You may view the equivalent Perl code in github repository.

It is obvious what `\$nest` does compared to the previous version. We also moved the `to_number` calls from inner loop to outer loop, now it exactly duplicates the code logic in Haskell. Same code logic, but no lambda function, no list monad, no mysterious vocabulary of `do` , `remove`, and `guard`, no recursive function calls. Topologically, recursive function calls are equivallent to loops, and higher order functions are equivallent to macros. In my view, the latter is often easier to comprehend. The Haskell version is like an intricate machine producing dazzling results until you realize all it does is simply imperative loops, functionally a plain old permutation search.

### Timing

In Mark Dominus's article, he included code in Python and Perl that implemented the same machinery as Haskell.
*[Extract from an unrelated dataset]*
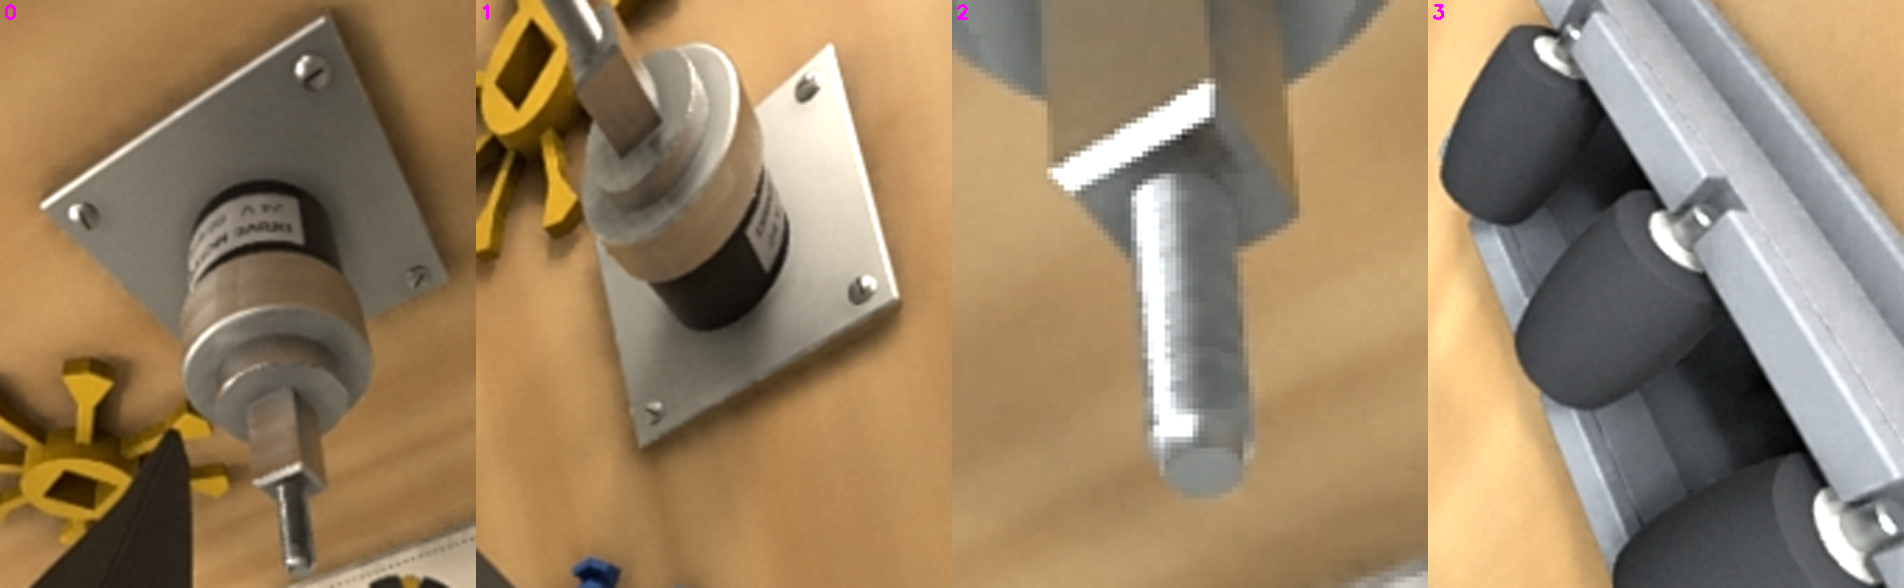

He also noted down some of his timing information. My working machine is not particularly fast, so I copied his code and timed it on my machine to provide rough comparisons. His functional python code runs for around 5s. That is impressive given that Python was not originally aimed at functional programming. His Perl code runs for around 15.5s. Alas, Perl remains a core imperative language and the gimmicks does not fly well on Perl. I also timed the original Haskell code and it runs for about 1.7s. Haskell compiles to binary, so it won't be a fair comparison. But regardless, the significant speed performance is a reason for Haskell, isn't it?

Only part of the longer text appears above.